The following list of definitions are not intended as a complete theological exposition on each subject. These definitions are insights drawn from the text of the Course as a quick reference. Other theological sources should be used to obtain a more complete understanding of the subjects covered.

Authority
The final rule of faith and practice for the Christian is God's written word, the Bible.

Angels
Spiritual beings who are God's agents and messengers for the conducting of His affairs. They are ministering spirits sent to serve those who are to inherit salvation (Hebrews 1:14). On certain specific occasions they are visible and recognisable, at other times they are not (e.g. Luke 2:8-15).

Apostle
There are two kinds of apostles in the New Testament:

Apostles of Christ - that original and unique group who were all eye witnesses of Jesus' resurrection and were chosen by Him as the foundation of the church. Their teaching is now found in the New Testament. When we say we are apostolic, we mean we submit to the apostolic teaching in the New Testament.

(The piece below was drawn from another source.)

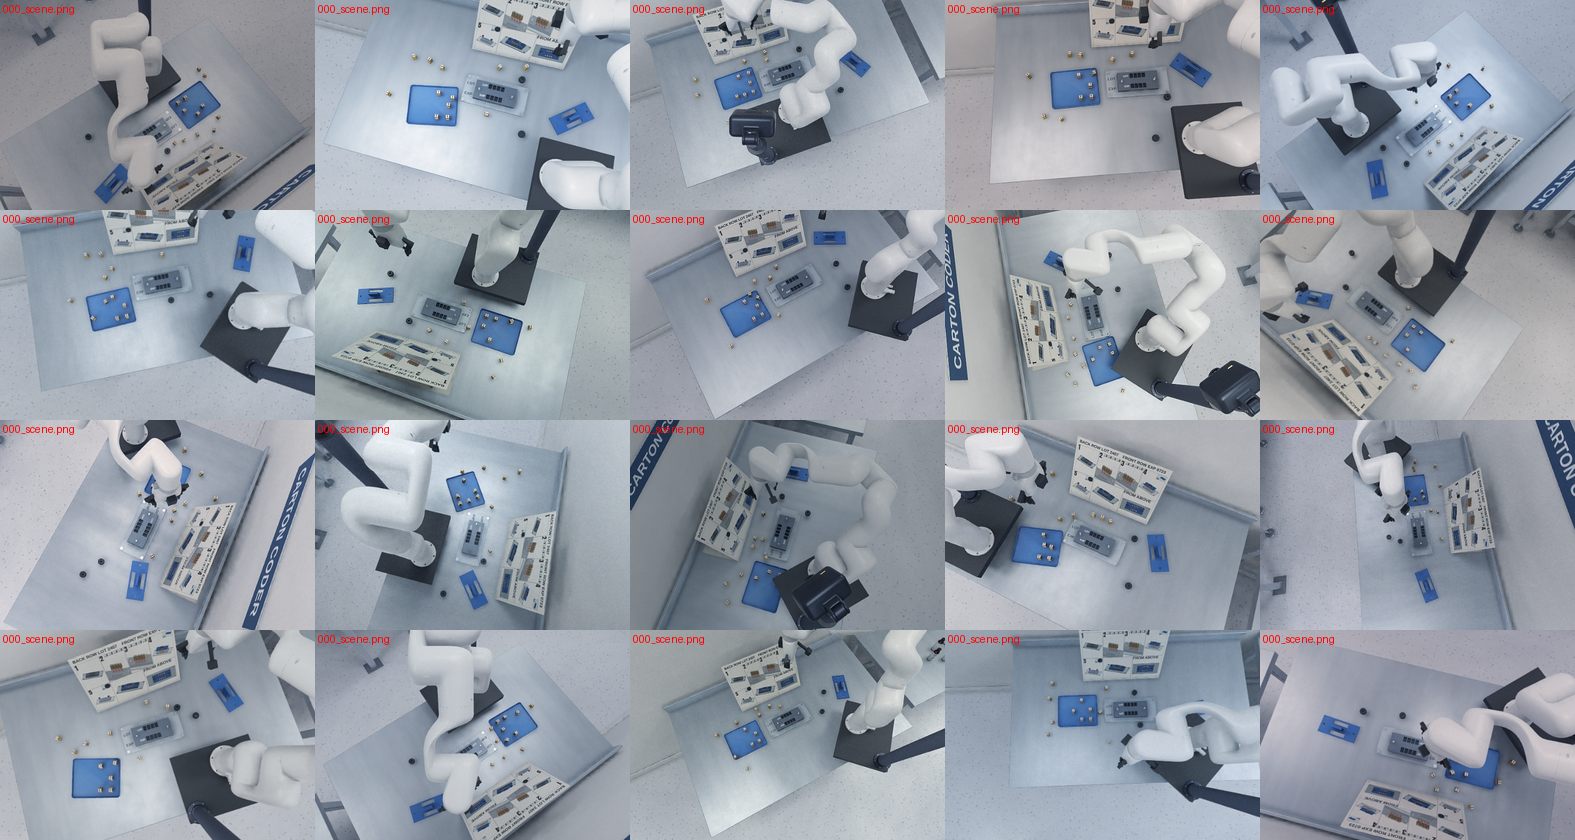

Apostles of the Church - messengers sent out by a church with authority to proclaim the Gospel, to plant churches and/or to encourage and build up other local churches (Ephesians 4:11-12).

Atonement
The means of making us at one with God. God accepts Jesus' sacrifice as the complete satisfaction for the just requirements and judgment of His law upon our sin. The act of atonement was the substitution of Jesus' death for ours - God paying the penalty for our sin so that we may go free. The triumph of love without compromising justice. (Romans 3:21-26).

Baptism
Baptism in water - in the name of Christ involves a person in complete identification with him. Going down into the water represents death to the old life. Coming up out of the water represents resurrection and spiritual rebirth to the new life in Christ (Romans 6). Baptism is commanded by Jesus in Matthew 28:19. Becoming a Christian involves - faith in Christ; repentance, baptism and receiving the Holy Spirit. Baptism is an outward sign of God's grace changing our hearts.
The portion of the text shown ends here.